This week, I’d like to take a look at some very simple fixes… These are basic behind-the-scenes errors that are all too easy to miss in your own trading.

But they could be having a devastating effect on your results…

1. Sloppy money management

I can almost hear traders yawn and collectively hit their ‘delete’ button when I write the words ‘money management’.

I don’t expect it to set your heart racing. But if you don’t practise sound money management, there is absolutely no question that your career as a trader will be very short-lived.

Good management means that you’ll never be risking more than 1 or 2% of your trading fund in any one trade.

This way, a losing trade won’t make a nasty dent in your trading fund. Even a losing run (as you know – they will happen) shouldn’t worry you too much.

With a 1–2% risk profile, you’ll need over 50 or over 100 losing trades to wipe out your trading fund.

Of course, we won’t be letting it come to that, because our money-management strategy will also include draw-down limits (more on draw-downs another time).

Once you’ve established what percentage you’re going to risk, calculating your stakes should be second nature.

If your risk is 1% of a £10k pot, then you’ll be risking £100 on a trade.

If your stop loss is 40 points away from your open price, your stakes will be £2.50. (100/40 = £2.50)

You should be making this calculation automatically every time you place a trade.

This is the most basic money management – and the part that no trader can afford to overlook.

Ensure it’s second-nature in your trading practice.

2. Unkept records

I can’t stress how important it is to keep a record of your trades. For most traders, this takes the form of a simple spreadsheet that records entry levels, exit levels, profit and loss, and risk levels, along with a few other pertinent facts.

But before you embark on creating your trading journal, it’s important to be realistic about the kind of person you are.

A beautifully planned journal is useless if you don’t have the discipline to keep it and – just as important – to learn from it.

If your trading has a tendency to be intuitive or impulsive, then a facts-and-figures spreadsheet won’t tell the whole story – make sure you log your thoughts and feelings at the time of each trade.

And if you broke your own trading rules – explain why. It may turn out that your intuition is leading you in a positive direction, but as with all things in trading – it should be tested, tested, tested.
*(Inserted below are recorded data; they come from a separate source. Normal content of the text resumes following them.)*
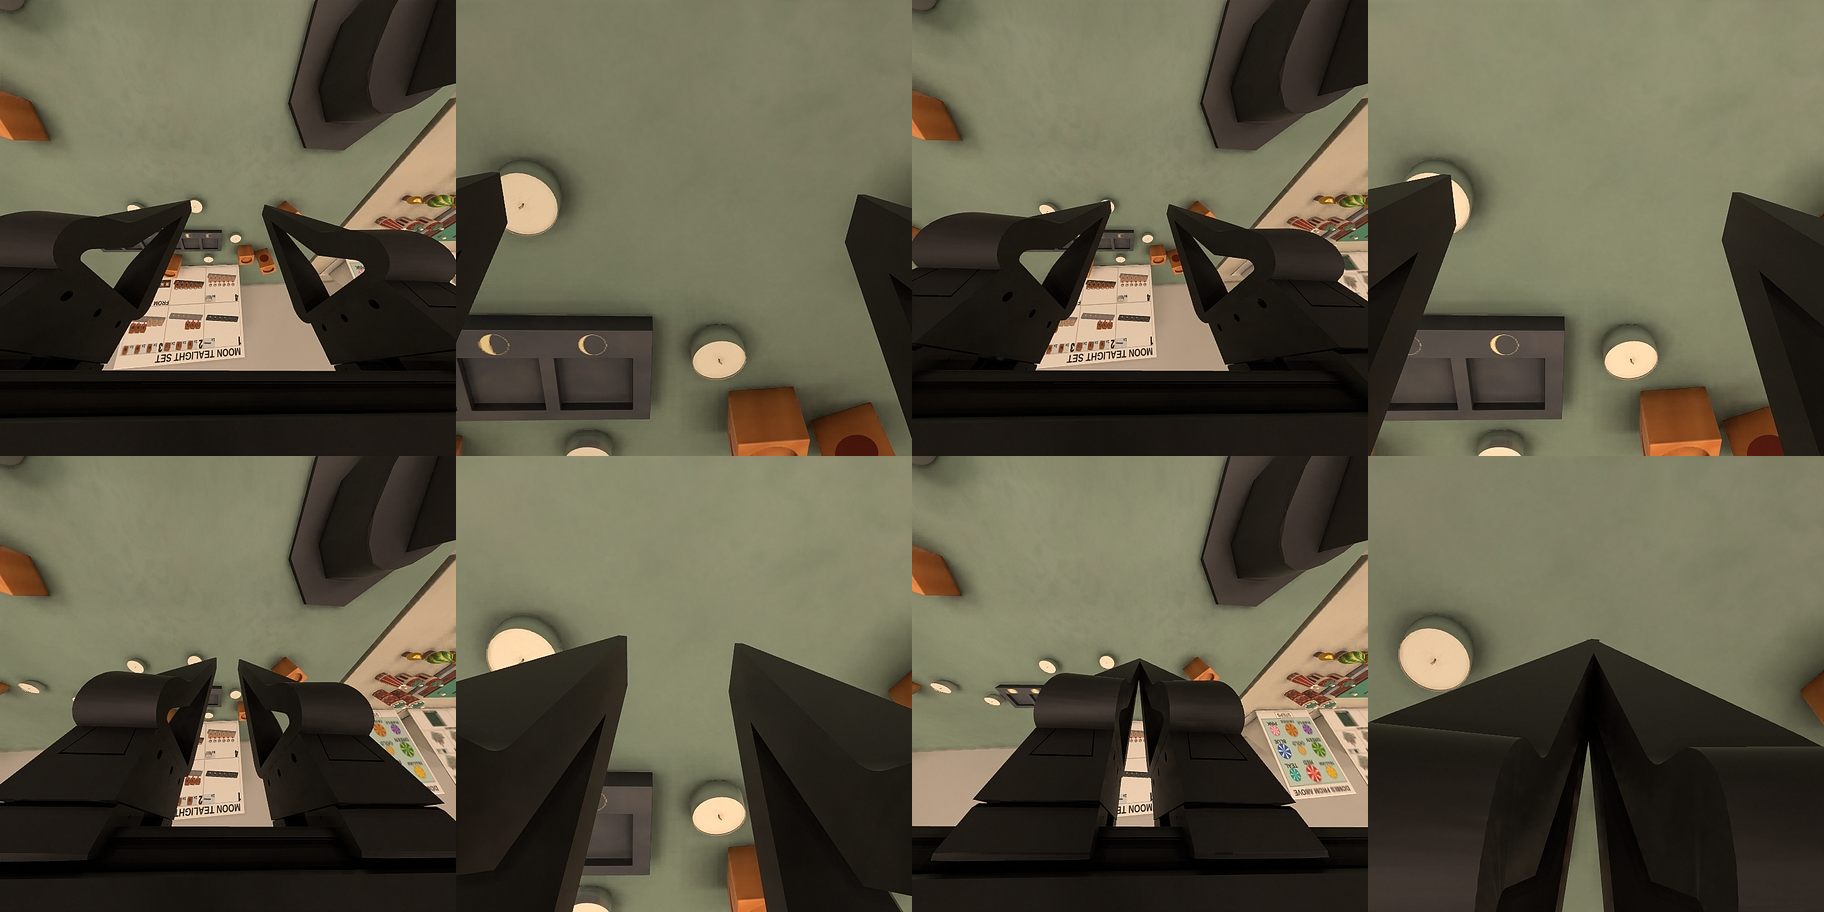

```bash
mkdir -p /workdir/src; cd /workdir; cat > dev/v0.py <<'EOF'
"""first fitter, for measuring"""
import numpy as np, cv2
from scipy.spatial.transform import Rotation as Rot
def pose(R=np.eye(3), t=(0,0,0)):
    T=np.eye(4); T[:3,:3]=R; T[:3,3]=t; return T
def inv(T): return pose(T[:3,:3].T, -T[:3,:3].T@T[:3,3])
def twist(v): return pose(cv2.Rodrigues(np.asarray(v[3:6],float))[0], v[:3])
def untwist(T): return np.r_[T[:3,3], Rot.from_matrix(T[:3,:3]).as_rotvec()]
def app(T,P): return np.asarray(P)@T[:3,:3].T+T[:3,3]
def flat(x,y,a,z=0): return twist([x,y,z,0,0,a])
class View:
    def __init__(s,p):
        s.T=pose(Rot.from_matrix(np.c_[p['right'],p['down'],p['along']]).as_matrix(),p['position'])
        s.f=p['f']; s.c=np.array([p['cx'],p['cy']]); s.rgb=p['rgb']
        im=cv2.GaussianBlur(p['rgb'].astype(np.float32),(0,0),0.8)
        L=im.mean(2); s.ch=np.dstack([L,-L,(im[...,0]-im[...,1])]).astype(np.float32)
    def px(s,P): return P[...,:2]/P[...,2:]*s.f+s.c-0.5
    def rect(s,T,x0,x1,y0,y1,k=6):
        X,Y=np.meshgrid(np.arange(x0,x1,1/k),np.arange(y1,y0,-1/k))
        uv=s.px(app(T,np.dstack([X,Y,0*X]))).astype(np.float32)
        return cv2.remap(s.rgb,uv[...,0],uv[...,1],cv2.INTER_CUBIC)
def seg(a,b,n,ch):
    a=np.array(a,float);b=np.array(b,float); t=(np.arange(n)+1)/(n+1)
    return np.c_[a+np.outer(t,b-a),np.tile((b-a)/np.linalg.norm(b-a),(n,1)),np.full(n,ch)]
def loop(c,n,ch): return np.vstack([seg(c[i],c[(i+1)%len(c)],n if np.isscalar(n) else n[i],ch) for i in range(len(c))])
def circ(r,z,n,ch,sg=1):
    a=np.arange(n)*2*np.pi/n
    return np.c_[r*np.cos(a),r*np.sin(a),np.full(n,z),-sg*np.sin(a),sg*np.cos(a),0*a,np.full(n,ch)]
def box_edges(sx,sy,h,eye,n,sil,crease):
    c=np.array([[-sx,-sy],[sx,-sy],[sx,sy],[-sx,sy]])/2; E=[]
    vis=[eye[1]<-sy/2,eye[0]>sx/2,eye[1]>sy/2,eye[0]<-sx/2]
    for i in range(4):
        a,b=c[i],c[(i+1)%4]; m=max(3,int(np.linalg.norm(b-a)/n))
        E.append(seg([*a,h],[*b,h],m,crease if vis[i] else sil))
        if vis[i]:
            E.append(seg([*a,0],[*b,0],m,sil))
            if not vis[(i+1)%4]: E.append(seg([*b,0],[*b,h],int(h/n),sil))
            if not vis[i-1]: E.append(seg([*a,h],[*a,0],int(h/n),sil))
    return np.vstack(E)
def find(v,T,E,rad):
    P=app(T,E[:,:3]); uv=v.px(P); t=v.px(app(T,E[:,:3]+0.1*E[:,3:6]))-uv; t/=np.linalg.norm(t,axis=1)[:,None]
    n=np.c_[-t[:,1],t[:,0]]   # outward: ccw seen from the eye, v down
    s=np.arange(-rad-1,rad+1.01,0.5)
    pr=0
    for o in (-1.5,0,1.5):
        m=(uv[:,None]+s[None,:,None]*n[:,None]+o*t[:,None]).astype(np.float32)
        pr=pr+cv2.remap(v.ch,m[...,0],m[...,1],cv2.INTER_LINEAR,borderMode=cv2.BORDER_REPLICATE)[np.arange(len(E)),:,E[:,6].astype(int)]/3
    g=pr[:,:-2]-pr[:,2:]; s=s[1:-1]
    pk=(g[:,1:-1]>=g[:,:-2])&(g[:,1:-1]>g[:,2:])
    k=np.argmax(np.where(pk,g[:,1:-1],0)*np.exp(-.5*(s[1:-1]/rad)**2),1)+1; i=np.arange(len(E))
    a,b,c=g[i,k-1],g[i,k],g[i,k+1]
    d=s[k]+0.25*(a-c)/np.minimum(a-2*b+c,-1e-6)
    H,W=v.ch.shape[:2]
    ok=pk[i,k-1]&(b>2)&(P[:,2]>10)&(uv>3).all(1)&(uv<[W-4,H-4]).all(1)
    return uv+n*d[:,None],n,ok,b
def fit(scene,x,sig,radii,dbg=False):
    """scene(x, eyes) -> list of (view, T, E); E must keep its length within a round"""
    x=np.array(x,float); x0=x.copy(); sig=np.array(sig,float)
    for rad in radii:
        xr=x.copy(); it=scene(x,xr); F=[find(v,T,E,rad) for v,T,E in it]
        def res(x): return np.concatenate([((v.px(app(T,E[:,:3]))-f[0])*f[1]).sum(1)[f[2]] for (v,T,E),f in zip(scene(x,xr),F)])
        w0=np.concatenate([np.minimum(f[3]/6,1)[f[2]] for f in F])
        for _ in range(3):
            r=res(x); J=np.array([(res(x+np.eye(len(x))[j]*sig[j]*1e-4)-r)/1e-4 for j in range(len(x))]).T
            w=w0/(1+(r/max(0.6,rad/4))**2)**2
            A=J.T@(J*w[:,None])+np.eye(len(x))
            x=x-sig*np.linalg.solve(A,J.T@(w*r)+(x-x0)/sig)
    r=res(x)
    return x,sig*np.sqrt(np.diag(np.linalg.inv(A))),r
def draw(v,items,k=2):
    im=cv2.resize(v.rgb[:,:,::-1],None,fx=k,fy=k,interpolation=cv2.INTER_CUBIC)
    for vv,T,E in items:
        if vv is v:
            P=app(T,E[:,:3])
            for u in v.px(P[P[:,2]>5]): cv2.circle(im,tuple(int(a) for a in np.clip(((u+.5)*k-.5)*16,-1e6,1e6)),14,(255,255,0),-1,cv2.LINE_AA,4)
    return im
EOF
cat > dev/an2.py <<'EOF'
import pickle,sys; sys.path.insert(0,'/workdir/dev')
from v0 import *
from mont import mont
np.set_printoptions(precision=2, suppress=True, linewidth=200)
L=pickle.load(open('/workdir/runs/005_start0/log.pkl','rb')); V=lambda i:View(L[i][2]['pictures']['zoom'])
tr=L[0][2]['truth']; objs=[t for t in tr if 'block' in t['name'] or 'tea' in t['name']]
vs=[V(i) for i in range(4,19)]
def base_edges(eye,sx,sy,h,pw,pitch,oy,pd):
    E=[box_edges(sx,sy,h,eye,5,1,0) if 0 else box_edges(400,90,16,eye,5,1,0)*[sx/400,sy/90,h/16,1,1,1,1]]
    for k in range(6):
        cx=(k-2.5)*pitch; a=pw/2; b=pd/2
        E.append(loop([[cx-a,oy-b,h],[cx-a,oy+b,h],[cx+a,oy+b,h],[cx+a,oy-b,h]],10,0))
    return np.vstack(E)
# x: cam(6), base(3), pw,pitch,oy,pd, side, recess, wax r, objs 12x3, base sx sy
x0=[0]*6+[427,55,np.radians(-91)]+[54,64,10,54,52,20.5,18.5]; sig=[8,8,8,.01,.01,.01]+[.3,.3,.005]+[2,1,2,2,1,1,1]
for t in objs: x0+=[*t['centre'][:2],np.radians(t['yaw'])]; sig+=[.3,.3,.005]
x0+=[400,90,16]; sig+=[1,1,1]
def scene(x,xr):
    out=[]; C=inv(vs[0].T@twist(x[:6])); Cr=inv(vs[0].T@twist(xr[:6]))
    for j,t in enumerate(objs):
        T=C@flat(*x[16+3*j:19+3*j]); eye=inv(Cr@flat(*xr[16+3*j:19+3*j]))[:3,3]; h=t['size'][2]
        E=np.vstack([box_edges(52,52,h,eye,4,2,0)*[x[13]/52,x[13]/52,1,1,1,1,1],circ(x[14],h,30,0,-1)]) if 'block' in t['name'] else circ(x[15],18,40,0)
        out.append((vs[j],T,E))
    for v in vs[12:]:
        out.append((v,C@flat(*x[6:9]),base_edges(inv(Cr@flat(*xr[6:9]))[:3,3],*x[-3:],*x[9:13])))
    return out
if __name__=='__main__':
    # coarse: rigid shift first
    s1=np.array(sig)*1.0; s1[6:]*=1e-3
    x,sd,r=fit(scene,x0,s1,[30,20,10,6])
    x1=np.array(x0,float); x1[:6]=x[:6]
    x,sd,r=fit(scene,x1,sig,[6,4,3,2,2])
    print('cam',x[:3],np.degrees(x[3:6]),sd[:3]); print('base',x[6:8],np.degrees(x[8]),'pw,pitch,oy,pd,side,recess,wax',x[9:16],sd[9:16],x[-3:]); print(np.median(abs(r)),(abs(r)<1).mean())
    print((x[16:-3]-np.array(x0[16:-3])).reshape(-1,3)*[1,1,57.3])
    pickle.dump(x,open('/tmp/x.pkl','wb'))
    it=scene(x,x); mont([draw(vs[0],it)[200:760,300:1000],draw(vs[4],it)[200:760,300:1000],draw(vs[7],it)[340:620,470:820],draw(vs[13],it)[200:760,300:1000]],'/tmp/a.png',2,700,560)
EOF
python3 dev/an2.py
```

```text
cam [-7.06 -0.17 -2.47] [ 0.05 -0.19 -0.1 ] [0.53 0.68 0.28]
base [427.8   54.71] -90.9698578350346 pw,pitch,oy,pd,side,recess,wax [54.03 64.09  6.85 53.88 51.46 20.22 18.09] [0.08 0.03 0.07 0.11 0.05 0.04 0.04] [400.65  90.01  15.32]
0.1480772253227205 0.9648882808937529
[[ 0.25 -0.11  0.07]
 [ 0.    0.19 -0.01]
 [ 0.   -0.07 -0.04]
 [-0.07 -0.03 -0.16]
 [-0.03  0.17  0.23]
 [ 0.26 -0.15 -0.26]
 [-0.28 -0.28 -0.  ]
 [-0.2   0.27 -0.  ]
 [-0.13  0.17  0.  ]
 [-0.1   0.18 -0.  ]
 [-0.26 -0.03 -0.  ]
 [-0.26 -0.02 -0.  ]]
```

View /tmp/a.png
But, remember, your trading journal isn’t some dusty piece of paper locked in a file – it’s something that you refer back to, learn lessons from and apply to your trading tomorrow, and the next day.

Here are a few points to consider when keeping your journal:

  • Read through yesterday’s notes – is there a lesson you should be carrying through to today?
  • Make a note of major world events and economic numbers that are happening today.
  • What’s my plan for today?
  • How am I feeling today? Am I feeling focused? Am I harbouring a grudge about failed trades – ‘revenge trading’ can be very destructive.
  • What is my trading timetable for the day? (ie GBP/USD until 11am, then…)
  • How will I log each trade I make?
  • Which trades worked, which didn’t?
  • What are today’s market conditions? (Range-bound, trending…)
  • How did I perform today?
  • What have I learned today that I can apply tomorrow?

3. Making trades hard to win

It’s a frustration that all traders know too well – getting knocked out of trades by the spread… missing a profit target by just a point…

I’m afraid I can’t offer an instant fix to the problem. But there is a very simple way to improve your chances of winning on every trade…

What spread is your spread-bet firm charging you?

Every extra point you’re paying on your spread, is a point further from winning a trade – and a point closer to getting stopped out.

Shopping around for the best deals is one of the most powerful ways to boost your success rate.

I’m hoping to return to this subject in the coming weeks, with some guidance on how to get the best deals out there.